Do try/catch blocks hurt performance when exceptions are not thrown?
During a code review with a Microsoft employee we came across a large section of code inside a try{} block. She and an IT representative suggested this can have effects on performance of the code. In fact, they suggested most of the code should be outside of try/catch blocks, and that only important sections should be checked. The Microsoft employee added and said an upcoming white paper warns against incorrect try/catch blocks.
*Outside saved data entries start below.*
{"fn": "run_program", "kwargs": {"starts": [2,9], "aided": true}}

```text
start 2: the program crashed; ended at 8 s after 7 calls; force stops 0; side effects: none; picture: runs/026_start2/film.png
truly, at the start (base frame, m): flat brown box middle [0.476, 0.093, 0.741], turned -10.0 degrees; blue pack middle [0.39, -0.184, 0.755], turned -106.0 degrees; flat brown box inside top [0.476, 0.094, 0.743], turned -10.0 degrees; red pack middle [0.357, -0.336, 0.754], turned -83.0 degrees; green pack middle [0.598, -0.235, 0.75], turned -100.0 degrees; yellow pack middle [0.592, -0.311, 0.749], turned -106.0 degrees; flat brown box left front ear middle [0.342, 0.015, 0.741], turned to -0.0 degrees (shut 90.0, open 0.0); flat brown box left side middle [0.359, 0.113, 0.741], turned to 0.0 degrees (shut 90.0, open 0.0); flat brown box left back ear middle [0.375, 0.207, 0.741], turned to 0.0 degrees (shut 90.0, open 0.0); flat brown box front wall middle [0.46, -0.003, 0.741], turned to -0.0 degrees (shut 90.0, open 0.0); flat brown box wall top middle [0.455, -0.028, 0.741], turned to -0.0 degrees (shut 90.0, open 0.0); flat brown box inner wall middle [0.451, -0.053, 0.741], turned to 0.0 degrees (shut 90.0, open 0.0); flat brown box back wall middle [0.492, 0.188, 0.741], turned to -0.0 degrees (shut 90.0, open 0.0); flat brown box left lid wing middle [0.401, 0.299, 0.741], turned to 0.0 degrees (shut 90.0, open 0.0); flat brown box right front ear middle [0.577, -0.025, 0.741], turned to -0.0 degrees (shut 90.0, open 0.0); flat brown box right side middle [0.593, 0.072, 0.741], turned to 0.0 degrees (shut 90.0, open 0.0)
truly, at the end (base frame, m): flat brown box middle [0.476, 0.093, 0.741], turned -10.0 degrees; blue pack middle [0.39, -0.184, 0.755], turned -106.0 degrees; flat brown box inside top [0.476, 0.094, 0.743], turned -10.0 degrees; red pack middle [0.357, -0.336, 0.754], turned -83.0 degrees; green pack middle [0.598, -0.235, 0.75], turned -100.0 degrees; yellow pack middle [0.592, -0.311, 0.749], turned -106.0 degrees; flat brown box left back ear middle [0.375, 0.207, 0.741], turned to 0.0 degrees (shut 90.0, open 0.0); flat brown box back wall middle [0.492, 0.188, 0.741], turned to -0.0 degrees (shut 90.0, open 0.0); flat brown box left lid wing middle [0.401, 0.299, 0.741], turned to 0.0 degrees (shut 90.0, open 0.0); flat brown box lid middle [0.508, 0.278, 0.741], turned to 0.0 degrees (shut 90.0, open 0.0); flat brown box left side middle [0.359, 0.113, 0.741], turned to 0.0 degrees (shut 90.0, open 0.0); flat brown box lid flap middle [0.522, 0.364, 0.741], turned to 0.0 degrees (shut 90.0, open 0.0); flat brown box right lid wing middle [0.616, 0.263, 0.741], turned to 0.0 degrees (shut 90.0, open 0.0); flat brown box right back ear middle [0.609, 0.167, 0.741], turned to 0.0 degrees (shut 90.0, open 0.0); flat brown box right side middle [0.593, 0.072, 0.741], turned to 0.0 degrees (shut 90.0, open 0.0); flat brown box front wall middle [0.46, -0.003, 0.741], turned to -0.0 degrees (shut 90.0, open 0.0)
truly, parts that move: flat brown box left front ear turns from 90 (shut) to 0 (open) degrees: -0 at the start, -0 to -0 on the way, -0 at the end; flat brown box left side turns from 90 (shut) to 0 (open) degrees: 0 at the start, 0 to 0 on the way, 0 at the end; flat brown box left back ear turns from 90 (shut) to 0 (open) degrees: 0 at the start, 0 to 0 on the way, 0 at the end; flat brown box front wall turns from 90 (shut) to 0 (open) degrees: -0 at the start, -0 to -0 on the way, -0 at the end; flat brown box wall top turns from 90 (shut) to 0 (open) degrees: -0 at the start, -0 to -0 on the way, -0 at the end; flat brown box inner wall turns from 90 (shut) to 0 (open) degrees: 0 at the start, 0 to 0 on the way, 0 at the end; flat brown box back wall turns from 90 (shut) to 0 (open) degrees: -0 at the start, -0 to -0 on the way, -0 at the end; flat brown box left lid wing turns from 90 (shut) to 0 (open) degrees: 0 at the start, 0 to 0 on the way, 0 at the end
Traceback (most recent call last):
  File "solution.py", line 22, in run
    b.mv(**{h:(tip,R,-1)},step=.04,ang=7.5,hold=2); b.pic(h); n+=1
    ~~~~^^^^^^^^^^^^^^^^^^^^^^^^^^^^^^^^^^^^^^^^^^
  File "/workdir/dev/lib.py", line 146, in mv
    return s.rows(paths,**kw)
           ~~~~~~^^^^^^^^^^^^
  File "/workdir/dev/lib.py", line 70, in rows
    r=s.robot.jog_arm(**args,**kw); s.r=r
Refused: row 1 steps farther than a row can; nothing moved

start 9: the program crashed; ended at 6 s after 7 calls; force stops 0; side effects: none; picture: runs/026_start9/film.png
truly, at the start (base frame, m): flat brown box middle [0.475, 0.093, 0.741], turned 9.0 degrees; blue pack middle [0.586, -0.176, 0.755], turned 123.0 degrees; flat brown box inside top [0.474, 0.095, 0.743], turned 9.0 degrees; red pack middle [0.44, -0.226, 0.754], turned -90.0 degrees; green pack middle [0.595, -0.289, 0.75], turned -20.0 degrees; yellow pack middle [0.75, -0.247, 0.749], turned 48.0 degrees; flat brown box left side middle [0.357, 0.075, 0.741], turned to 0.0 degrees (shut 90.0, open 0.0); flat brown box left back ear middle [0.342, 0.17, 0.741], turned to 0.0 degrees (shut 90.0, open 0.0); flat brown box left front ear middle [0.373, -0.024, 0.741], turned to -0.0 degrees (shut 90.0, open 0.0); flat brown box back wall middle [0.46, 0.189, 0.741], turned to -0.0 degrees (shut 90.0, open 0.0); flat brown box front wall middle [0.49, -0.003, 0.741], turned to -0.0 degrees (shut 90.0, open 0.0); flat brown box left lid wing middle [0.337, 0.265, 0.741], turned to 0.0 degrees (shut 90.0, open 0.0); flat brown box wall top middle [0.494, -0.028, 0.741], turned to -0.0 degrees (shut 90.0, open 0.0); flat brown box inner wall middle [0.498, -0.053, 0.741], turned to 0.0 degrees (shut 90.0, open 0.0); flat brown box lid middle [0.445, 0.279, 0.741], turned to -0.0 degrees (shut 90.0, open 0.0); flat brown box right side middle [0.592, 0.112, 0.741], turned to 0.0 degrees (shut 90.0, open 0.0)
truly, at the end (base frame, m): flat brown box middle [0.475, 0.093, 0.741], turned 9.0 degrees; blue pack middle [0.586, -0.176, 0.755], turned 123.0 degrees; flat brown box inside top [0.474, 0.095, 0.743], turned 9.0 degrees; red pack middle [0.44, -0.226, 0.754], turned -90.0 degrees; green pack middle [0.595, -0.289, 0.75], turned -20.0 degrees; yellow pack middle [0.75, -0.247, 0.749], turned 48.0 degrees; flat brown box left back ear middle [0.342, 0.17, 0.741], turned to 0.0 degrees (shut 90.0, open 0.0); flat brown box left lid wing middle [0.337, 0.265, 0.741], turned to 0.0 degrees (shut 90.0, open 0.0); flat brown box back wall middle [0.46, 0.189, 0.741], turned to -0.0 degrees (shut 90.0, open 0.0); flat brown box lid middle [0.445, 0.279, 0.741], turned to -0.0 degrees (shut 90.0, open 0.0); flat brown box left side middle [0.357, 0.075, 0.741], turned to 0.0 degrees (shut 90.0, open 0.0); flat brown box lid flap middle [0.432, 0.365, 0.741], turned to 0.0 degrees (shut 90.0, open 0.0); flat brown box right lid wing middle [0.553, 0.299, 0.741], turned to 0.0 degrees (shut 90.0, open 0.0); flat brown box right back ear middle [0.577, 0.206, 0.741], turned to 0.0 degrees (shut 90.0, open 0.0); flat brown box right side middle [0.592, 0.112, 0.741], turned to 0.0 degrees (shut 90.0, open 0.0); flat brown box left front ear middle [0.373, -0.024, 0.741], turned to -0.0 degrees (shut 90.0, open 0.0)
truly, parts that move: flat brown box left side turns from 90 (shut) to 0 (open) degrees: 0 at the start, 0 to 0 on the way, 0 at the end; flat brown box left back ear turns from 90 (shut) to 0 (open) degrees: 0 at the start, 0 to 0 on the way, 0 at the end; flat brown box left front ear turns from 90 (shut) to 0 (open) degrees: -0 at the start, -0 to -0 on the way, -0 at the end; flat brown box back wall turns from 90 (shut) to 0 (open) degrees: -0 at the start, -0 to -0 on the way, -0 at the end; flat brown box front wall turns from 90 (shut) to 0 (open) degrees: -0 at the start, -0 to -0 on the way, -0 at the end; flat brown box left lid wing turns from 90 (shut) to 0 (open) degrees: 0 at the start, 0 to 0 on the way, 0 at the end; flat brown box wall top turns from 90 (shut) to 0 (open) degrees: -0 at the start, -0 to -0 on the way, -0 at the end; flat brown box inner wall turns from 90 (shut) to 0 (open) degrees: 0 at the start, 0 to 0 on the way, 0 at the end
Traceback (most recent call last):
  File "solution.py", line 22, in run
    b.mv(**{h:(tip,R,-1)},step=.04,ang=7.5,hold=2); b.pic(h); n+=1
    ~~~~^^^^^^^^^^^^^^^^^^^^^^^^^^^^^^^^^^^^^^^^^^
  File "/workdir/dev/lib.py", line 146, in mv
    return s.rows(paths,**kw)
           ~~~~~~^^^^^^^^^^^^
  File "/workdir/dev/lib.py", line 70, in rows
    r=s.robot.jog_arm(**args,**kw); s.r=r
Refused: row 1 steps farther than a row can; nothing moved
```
I've looked around and found it can affect optimizations, but it seems to only apply when a variable is shared between scopes.
I'm not asking about maintainability of the code, or even handling the right exceptions (the code in question needs re-factoring, no doubt). I'm also not referring to using exceptions for flow control, this is clearly wrong in most cases. Those are important issues (some are more important), but not the focus here.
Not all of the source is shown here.